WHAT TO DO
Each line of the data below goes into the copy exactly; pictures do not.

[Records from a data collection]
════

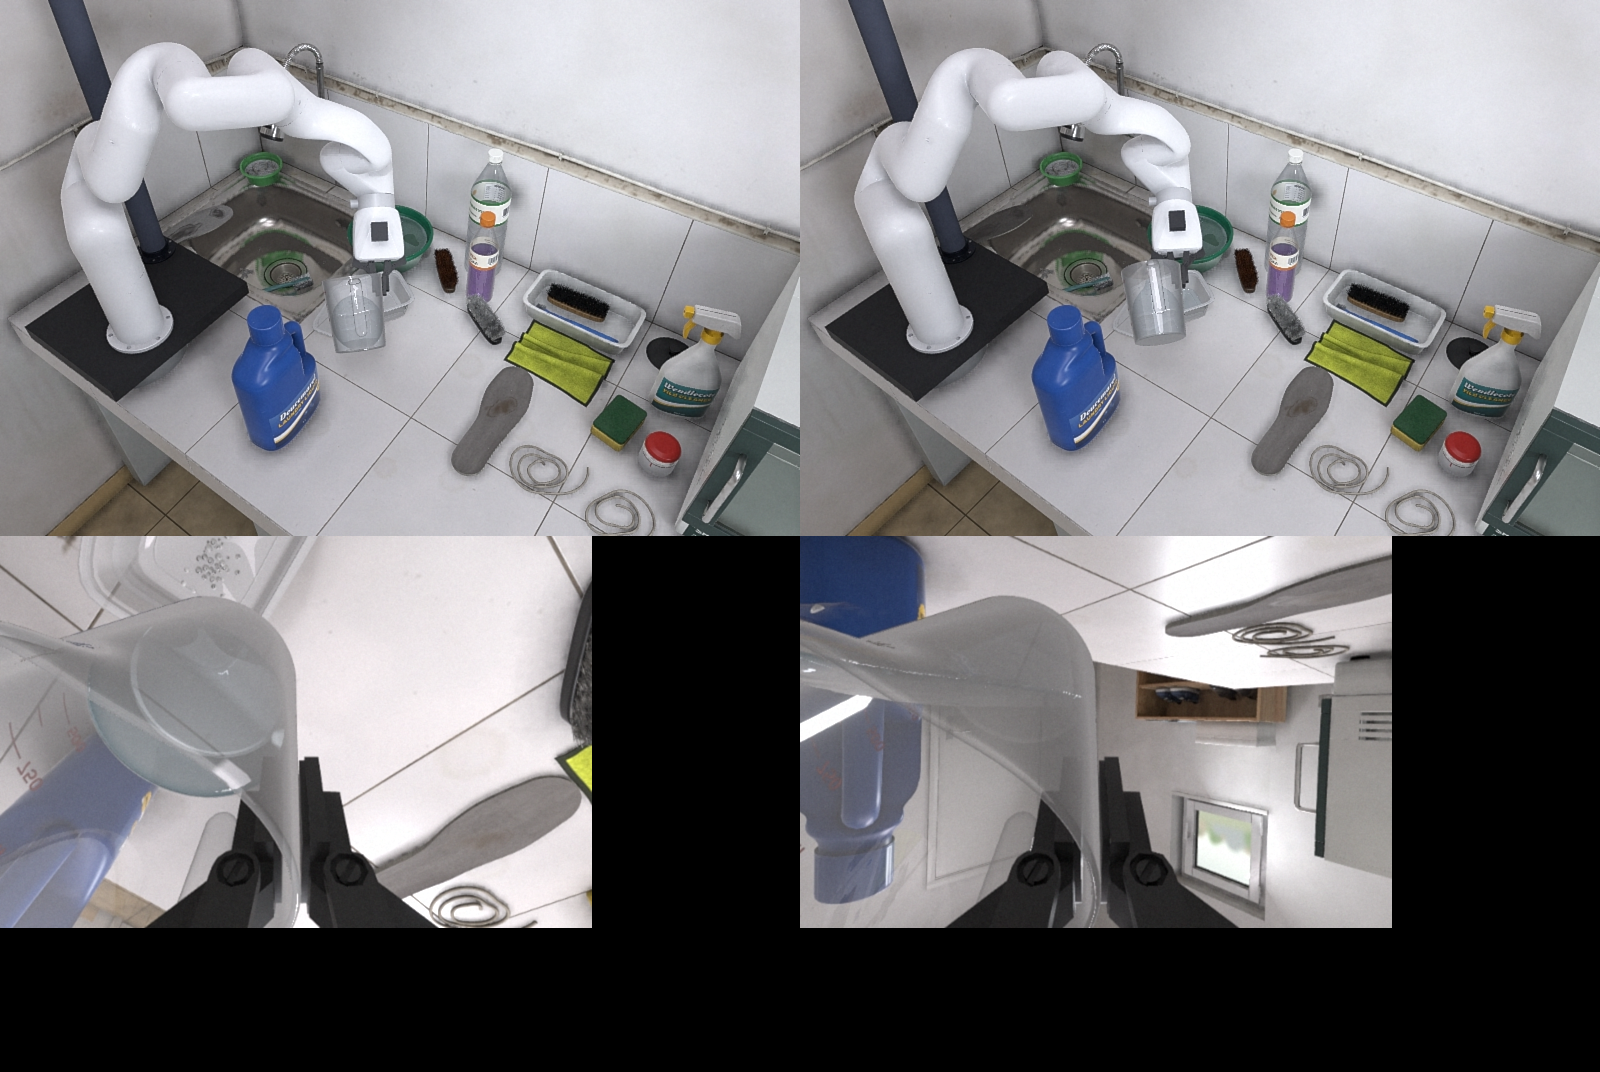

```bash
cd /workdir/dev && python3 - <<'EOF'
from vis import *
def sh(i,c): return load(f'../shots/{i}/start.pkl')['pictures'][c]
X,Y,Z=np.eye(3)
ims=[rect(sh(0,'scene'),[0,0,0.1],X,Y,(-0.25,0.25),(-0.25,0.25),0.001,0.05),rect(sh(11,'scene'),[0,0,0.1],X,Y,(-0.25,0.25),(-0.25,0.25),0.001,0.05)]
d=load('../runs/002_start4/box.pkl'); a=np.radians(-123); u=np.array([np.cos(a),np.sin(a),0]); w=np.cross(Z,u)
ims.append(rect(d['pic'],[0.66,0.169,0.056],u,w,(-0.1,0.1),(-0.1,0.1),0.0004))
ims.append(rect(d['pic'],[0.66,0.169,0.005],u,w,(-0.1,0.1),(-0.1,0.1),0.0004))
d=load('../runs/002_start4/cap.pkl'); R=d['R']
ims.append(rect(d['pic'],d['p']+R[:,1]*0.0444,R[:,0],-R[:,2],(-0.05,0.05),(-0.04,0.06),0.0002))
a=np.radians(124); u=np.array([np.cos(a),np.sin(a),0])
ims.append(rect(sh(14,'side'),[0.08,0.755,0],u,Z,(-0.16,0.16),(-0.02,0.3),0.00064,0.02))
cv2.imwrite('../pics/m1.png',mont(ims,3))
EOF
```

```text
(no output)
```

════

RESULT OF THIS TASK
```bash
cd /workdir/dev && python3 - <<'EOF'
from vis import *
def sh(i,c): return load(f'../shots/{i}/start.pkl')['pictures'][c]
X,Y,Z=np.eye(3)
ims=[rect(sh(0,'scene'),[0,0,0.1],X,Y,(-0.25,0.25),(-0.25,0.25),0.001,0.05),rect(sh(11,'scene'),[0,0,0.1],X,Y,(-0.25,0.25),(-0.25,0.25),0.001,0.05)]
d=load('../runs/002_start4/box.pkl'); a=np.radians(-123); u=np.array([np.cos(a),np.sin(a),0]); w=np.cross(Z,u)
ims.append(rect(d['pic'],[0.66,0.169,0.056],u,w,(-0.1,0.1),(-0.1,0.1),0.0004))
ims.append(rect(d['pic'],[0.66,0.169,0.005],u,w,(-0.1,0.1),(-0.1,0.1),0.0004))
d=load('../runs/002_start4/cap.pkl'); R=d['R']
ims.append(rect(d['pic'],d['p']+R[:,1]*0.0444,R[:,0],-R[:,2],(-0.05,0.05),(-0.04,0.06),0.0002))
a=np.radians(124); u=np.array([np.cos(a),np.sin(a),0])
ims.append(rect(sh(14,'side'),[0.08,0.755,0],u,Z,(-0.16,0.16),(-0.02,0.3),0.00064,0.02))
cv2.imwrite('../pics/m1.png',mont(ims,3))
EOF
```

```text
(no output)
```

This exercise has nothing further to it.